To be honest, reading mainly blog posts, RFCs and summarisation comments, it did look like a thoughtful and organised process. However, there has been a constant problem of tiresome work and "intellectual and emotional labour" of reading thousands pieces of feedback, some of which are emotionally charged, and many of which are duplicates or re-statements of similar ideas, and many of which have misunderstanding or mis-valuations of other ideas. I've heard that collecting and editing this huge amount of unstructured feedback into comprehensive and balanced summaries has been a huge drain of mental energy for the participants.
I wasn't involved at all in the discussion, but having dove deep into async over the past few months since async/await was stabilized, I definitely am happy with the result of that process. Writing code with postfix `.await` feels very natural to me and it fits it much better with the surrounding code I write than a prefix version would. I can sympathize that participating in that process might not have been fun, but I really hope that the results of future discussions make me as happy as this one has.
> Writing code with postfix `.await` feels very natural to me and it fits it much better with the surrounding code I write than a prefix version would.
That’s your subjective point of view, not everyone agrees with it. Part of the problem is that Rust team failed to find a solution good enough for the most people and failed to communicate this decision. In particular the switch to .await syntax happened just couple weeks before it was finally stabilized.
And await is not the only controversial decision made by the Rust team.
Even if 10% of people unhappy that’s too much, because the next controversial feature will cause 10% more of unhappy people and so on.
I might be wrong but for C++ for example every C++ fan seems to happy about every new release (at least happy with new features, not lack of desired new features).
Same for Java, IIRC the only controversial decision they made was the introduction of modules.
Python 3 was a mistake, but generally Python users are happy with Python changes.
10% is not impossible. Even if this decision is ”right”, communication could be better: more options to play with different syntaxes, more time to get used to new syntax before stabilizing are just two possible ways to deal with the angry mob.
> I might be wrong but for C++ for example every C++ fan seems to happy about every new release (at least happy with new features, not lack of desired new features).
I believe you are mistaken. C++ community has a lot of diverse opinions about its features. As an old saying goes, it is possible to use only the good subset of C++ features, the problem is every shop has its own subset. Even about something as basic as exceptions there is no consensus. Similarly, not everybody is happy about the "modern C++" movement. I guess these people are just confident that thanks to serious commitment to backwards compatibility they will be able to continue writing code in their old grumpy ways so there is no need to loudly express their dissatisfaction.

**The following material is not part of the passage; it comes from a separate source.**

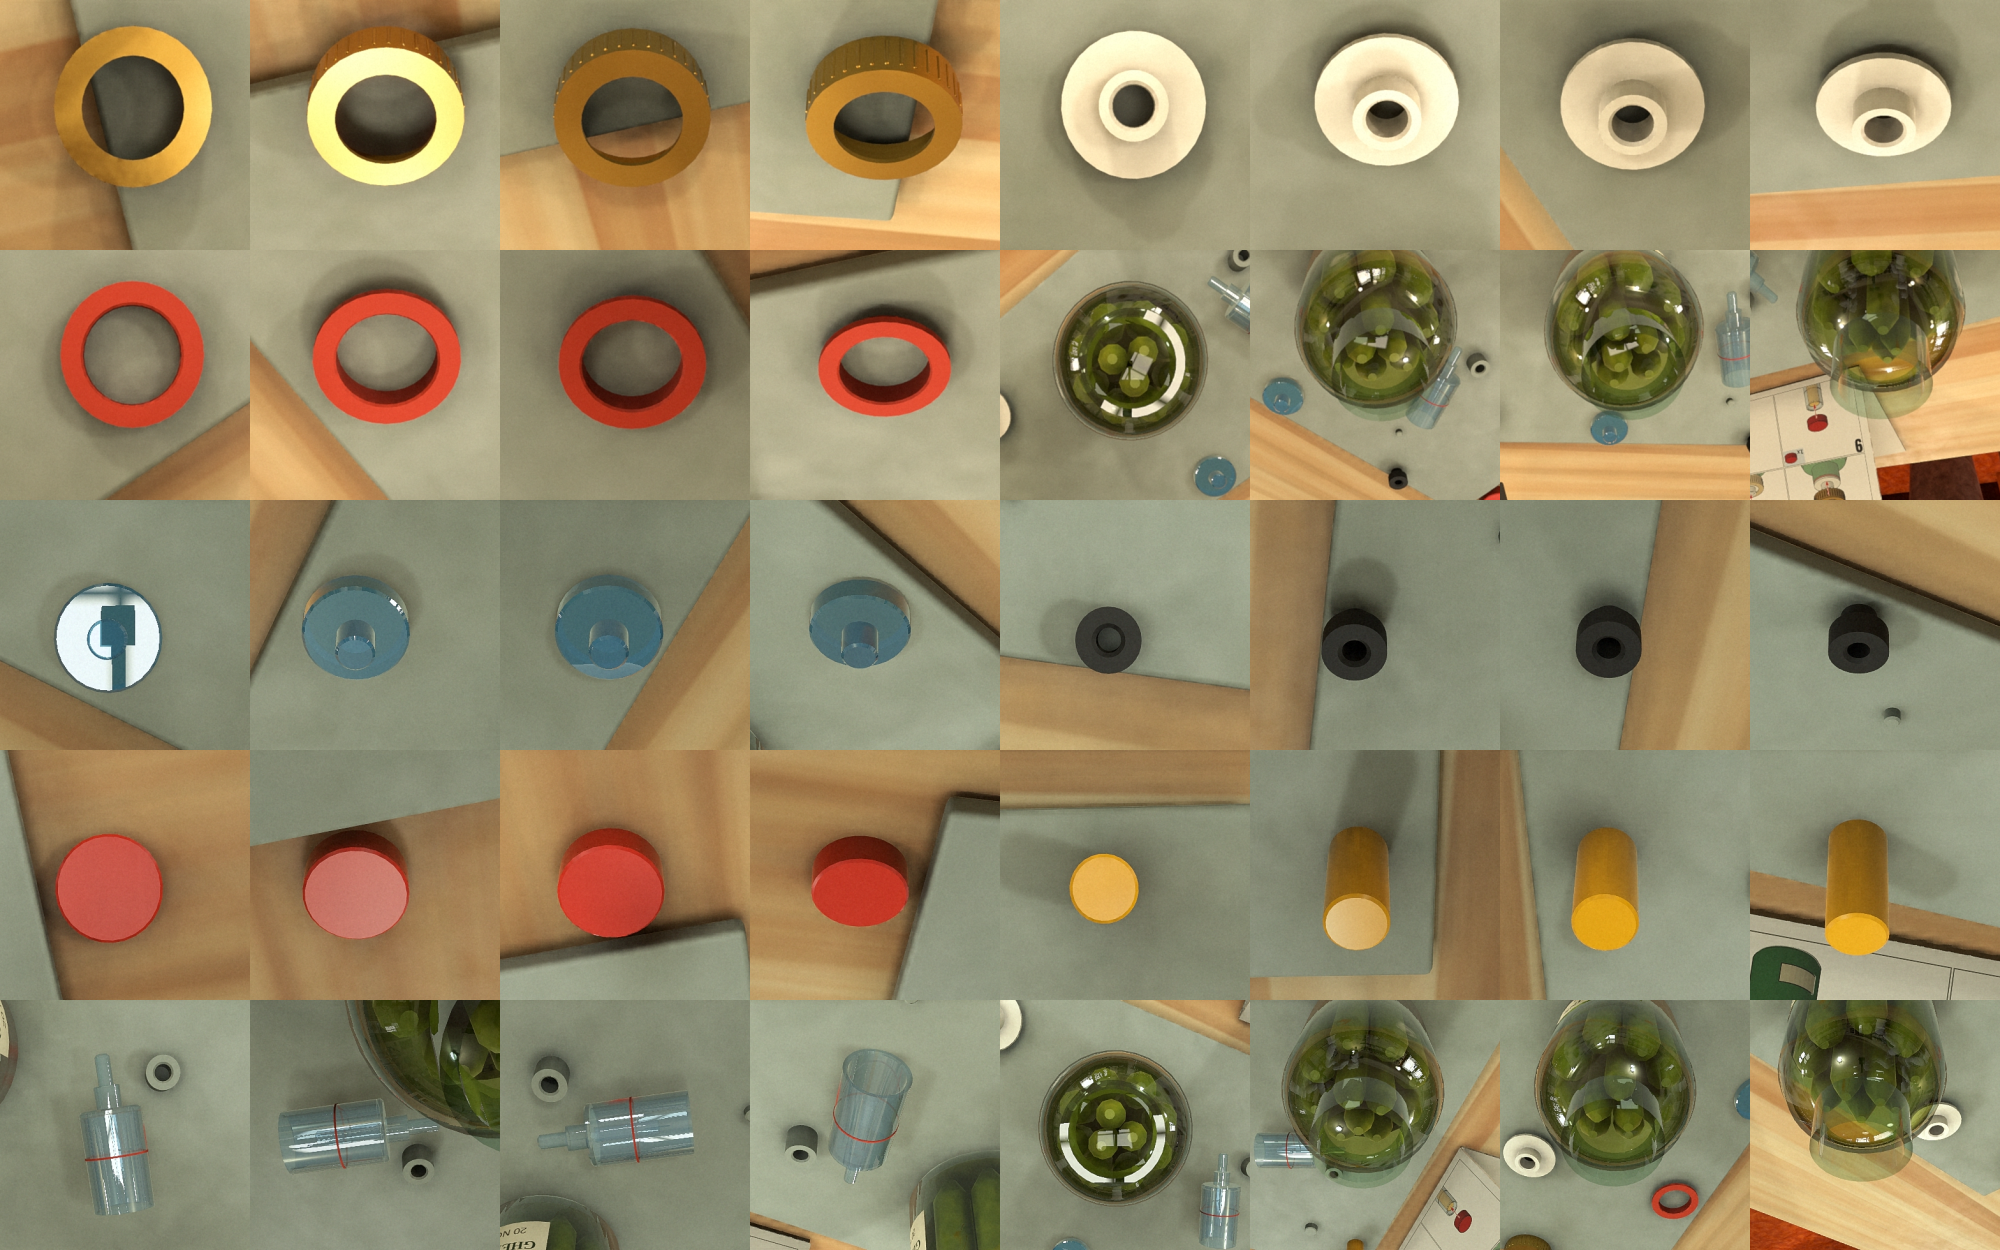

Rust community is much less fractured (in part because it is smaller and younger) and there is a sense that decisions made today will determine how everybody will write Rust code tomorrow. Combine that with efforts to encourage an inclusive discussion and you get a lot of disagreement visible in discussions, especially concerning aspects that are prone to bikeshedding.
> I might be wrong but for C++ for example every C++ fan seems to happy about every new release (at least happy with new features, not lack of desired new features).
Coroutines were quite co_ntentious.
Maybe the difference is that very few C++ developers live on the bleeding edge. I don't use anything unless it's available from the default packages on an LTS release. So, I won't be using C++17 until I update to Ubuntu 20.04 later this year. And compared to the older developers in my lab, I'm an early adopter.
By the time new features reach the average C++ programmer, they're just how things are. The pain and the fighting of the standardization process is just distant memory that happened to somebody else.
> I might be wrong but for C++ for example every C++ fan seems to happy about every new release (at least happy with new features, not lack of desired new features).
If anything if 10% of C++ users are happy with the new features in a release it's a great success. I see a lot of complaining about the committee, its decisions, and its decision-making process.
C++11 introduced std::async and std::future. Pretty much everybody uses something else nowadays (std::async is a deprecated footgun, std::future should have been a Concept instead of a concrete type, etc.) and some parts of this design impact new language features like C++ coroutines, which 50% of the people say are good enough, and the other 50% say "they are not zero cost and as fast as Rust's".
Major new features of this size in C++11 are lambdas, variadic templates, auto, and move references. C++14 adds generic lambdas. C++17 adds constexpr if and structured bindings. C++20 adds concepts, coroutines, and modules.
The syntax had been proposed long before then; I (along with others) had been advocating for it the prior year. The May 6 blog post was merely the point at which the blog post author relented to the rest of the lang team to bring it up for a vote.
As for your second sentence, RFCs are almost always accepted before they are implemented. There is an entirely separate round of review and approval before an accepted RFC can become a stable feature of the language.